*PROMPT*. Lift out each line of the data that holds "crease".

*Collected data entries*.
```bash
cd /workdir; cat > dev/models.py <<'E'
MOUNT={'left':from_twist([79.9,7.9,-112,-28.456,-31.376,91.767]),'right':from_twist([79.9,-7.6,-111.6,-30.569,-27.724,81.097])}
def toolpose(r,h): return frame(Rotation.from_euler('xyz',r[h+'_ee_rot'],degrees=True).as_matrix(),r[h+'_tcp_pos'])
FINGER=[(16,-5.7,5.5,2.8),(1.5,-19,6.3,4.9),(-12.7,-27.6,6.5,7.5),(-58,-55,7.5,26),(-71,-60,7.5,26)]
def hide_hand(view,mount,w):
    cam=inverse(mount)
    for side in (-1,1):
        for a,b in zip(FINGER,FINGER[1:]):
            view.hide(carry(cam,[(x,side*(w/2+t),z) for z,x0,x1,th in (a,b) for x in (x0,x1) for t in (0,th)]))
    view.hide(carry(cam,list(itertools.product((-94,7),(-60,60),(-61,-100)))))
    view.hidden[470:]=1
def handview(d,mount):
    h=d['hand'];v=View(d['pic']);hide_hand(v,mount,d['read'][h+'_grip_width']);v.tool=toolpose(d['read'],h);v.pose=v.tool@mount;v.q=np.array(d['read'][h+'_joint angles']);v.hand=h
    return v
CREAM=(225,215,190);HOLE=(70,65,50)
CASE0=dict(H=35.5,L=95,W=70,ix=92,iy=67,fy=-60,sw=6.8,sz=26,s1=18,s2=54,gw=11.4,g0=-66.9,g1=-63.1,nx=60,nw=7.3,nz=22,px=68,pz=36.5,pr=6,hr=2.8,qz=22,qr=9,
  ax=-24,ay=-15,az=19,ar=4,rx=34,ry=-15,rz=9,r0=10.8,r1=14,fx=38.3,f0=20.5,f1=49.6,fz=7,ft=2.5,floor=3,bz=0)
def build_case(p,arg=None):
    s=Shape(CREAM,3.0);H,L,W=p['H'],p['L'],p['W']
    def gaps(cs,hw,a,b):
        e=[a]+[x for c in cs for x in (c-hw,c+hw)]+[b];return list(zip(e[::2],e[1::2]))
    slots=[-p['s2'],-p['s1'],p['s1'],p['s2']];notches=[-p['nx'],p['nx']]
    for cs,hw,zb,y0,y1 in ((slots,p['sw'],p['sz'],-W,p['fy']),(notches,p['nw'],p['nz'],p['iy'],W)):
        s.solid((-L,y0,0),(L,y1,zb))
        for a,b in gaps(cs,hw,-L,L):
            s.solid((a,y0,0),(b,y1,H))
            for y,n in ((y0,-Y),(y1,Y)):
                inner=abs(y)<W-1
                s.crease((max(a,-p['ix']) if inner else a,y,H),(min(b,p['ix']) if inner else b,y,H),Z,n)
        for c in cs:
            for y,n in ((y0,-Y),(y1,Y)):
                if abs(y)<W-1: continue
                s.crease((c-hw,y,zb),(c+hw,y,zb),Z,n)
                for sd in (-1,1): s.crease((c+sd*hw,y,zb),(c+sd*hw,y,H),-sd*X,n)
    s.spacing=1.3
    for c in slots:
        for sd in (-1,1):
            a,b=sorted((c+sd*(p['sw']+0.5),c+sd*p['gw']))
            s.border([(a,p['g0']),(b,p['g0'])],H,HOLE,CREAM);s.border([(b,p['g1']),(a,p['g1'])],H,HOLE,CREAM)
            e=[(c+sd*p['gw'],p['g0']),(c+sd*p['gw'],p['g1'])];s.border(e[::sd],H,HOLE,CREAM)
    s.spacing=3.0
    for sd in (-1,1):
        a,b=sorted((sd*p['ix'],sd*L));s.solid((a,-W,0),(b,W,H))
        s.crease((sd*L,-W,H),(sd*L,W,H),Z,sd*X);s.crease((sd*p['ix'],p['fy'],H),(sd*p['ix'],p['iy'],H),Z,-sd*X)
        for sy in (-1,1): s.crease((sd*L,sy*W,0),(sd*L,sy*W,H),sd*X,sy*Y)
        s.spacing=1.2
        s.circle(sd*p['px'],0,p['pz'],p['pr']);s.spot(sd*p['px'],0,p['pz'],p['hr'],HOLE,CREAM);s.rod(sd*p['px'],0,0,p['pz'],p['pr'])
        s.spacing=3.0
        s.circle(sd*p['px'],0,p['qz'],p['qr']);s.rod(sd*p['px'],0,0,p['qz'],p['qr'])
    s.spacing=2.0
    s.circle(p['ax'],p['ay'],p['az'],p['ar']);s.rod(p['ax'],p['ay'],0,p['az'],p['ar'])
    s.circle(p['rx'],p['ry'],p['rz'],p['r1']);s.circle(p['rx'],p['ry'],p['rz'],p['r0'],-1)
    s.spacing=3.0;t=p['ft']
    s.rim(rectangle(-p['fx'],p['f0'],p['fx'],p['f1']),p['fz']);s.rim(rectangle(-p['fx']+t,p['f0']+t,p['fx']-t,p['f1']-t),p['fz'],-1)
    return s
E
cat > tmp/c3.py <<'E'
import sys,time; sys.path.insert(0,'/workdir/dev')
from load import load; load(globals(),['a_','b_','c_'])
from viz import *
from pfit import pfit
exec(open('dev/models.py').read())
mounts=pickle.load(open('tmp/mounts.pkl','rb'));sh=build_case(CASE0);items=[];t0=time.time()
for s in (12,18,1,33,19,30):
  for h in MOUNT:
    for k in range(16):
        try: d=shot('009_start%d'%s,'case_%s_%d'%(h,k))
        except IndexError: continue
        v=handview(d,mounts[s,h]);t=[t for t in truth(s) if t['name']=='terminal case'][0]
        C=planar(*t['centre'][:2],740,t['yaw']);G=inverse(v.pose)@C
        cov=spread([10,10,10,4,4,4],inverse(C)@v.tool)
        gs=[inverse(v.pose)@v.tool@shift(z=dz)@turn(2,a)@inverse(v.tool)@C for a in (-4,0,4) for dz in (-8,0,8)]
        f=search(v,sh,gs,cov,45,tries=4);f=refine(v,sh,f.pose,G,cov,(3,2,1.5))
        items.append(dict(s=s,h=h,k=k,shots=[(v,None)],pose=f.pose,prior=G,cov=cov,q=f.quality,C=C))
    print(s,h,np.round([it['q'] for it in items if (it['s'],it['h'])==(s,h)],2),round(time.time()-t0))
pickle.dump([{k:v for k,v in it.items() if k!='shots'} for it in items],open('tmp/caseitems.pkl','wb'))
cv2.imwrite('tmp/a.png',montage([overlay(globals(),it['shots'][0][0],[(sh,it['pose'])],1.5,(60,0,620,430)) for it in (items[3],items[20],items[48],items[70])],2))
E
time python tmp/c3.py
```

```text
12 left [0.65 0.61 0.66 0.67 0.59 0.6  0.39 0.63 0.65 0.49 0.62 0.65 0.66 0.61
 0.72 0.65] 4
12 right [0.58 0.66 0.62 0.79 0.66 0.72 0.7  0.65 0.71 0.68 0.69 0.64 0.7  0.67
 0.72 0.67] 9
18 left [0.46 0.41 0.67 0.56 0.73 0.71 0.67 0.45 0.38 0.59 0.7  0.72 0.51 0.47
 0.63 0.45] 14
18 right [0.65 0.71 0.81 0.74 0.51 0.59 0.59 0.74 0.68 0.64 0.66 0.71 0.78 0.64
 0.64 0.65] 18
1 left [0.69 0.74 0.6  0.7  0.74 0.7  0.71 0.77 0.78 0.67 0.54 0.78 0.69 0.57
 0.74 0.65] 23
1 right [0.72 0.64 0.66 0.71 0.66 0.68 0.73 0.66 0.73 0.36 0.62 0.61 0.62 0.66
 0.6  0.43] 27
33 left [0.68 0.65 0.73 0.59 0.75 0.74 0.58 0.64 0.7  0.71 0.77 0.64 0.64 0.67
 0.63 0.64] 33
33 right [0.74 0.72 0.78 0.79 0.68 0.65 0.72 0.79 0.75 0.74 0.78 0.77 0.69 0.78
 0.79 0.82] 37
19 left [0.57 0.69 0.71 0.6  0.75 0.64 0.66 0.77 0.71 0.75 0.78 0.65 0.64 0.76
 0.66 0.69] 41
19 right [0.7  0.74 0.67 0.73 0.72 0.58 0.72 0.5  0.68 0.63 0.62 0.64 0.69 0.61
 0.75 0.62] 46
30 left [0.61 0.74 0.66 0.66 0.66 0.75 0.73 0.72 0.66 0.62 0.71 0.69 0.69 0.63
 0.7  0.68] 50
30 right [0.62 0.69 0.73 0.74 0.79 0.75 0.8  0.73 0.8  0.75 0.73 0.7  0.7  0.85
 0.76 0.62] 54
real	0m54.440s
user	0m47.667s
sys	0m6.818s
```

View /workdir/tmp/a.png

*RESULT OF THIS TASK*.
                s.crease((max(a,-p['ix']) if inner else a,y,H),(min(b,p['ix']) if inner else b,y,H),Z,n)
                s.crease((c-hw,y,zb),(c+hw,y,zb),Z,n)
                for sd in (-1,1): s.crease((c+sd*hw,y,zb),(c+sd*hw,y,H),-sd*X,n)
        s.crease((sd*L,-W,H),(sd*L,W,H),Z,sd*X);s.crease((sd*p['ix'],p['fy'],H),(sd*p['ix'],p['iy'],H),Z,-sd*X)
        for sy in (-1,1): s.crease((sd*L,sy*W,0),(sd*L,sy*W,H),sd*X,sy*Y)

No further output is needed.